Risk to humans and consumers:
“Those dealing with live bird need to worry. This virus is airborne so even breathing in close proximity to the bird raises chances of infection. As for dealing with the meat itself, if one washes their hands properly, with soap, after touching it then chances of infection are greatly reduced. Those that want to cook raw meat need to take precaution. However, in a restaurant setting, consumers have no risk eating cooked meat.
The virus can also survive inside and outside eggs. Boiled egg, or better still, items that lead to breaking open the shell will eliminate virus threat. However, you should wash hands and wipe the surface that the raw egg was in contact with.”
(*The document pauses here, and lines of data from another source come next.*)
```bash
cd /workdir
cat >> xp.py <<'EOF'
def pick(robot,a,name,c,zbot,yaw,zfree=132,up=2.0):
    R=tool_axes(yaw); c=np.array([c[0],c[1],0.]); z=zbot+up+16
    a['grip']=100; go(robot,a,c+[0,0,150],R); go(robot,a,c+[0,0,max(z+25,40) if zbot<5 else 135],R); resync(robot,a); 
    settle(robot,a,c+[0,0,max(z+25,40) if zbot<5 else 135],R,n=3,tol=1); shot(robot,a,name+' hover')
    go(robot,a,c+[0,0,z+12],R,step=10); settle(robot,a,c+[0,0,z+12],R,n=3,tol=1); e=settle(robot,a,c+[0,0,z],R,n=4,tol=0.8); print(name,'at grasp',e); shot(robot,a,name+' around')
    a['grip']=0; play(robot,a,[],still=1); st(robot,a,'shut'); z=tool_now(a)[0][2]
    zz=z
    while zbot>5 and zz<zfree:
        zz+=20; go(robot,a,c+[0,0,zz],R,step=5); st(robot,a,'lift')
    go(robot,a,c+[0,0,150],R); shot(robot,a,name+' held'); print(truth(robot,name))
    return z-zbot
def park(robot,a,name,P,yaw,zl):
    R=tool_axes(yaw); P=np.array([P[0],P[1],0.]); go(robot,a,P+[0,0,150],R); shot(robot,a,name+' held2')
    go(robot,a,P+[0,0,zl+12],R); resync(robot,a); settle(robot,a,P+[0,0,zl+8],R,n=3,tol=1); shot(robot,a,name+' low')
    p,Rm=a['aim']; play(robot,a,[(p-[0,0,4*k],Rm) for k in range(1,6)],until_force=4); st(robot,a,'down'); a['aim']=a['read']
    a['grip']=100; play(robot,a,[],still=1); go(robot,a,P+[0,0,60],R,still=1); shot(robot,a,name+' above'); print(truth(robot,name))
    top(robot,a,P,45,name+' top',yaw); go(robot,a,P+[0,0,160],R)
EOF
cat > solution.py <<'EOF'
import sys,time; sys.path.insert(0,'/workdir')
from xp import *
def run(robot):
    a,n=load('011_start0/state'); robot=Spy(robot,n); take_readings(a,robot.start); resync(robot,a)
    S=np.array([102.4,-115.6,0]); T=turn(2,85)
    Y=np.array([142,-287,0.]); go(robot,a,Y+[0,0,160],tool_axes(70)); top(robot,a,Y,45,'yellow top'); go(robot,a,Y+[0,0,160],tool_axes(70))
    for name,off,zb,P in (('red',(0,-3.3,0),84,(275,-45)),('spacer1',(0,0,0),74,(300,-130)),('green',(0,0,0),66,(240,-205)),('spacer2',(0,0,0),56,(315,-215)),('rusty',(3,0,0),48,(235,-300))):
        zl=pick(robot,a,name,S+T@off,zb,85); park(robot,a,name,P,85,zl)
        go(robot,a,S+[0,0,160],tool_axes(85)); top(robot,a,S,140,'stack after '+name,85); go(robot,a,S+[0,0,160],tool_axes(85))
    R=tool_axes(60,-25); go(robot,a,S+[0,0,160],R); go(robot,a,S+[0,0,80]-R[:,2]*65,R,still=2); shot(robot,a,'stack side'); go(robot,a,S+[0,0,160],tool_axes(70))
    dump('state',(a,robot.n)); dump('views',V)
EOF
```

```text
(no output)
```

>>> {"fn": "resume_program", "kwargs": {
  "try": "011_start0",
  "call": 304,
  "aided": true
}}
Relation to Chinese H7N9 strain:
“To my knowledge, there is no relation to the outbreak in China. Genetic studies, if they have been conducted, have not yet been reported by the Nepali government.”
“Avian flu demands the same preventive measures as for any flu outbreak; distance and minimal contact with source or suspected source, and wearing a mask and washing hands if needed to deal with it at all. If a sick bird is observed, it is advised to maintain a distance and make no contact, even to segregate other birds as those may also have already been infected. It is imperative to call a veterinarian immediately.”
And finally, A brief history of bird flu in Nepal, as reported by Kantipur media last December:
“Nepal witnessed its first avian flu outbreak in 2008 in Jhapa. Since then, major outbreaks have been reported in Pokhara, Nawalparasi and Banke. Similar outbreaks were reported in a Dhading poultry farm on December 21  and a farm in Bode, Bhaktapur on October 15 . Likewise, in March, cases of bird flu were reported on Lalitpur farms. The first case of the flu inside the Kathmandu Valley was reported in November 2011 in the Manohara river.”
- 52 poultry farms across Nepal in last nine months.
- 75 bird flu outbreaks since 2009
- 170,000 chickens culled since 2009.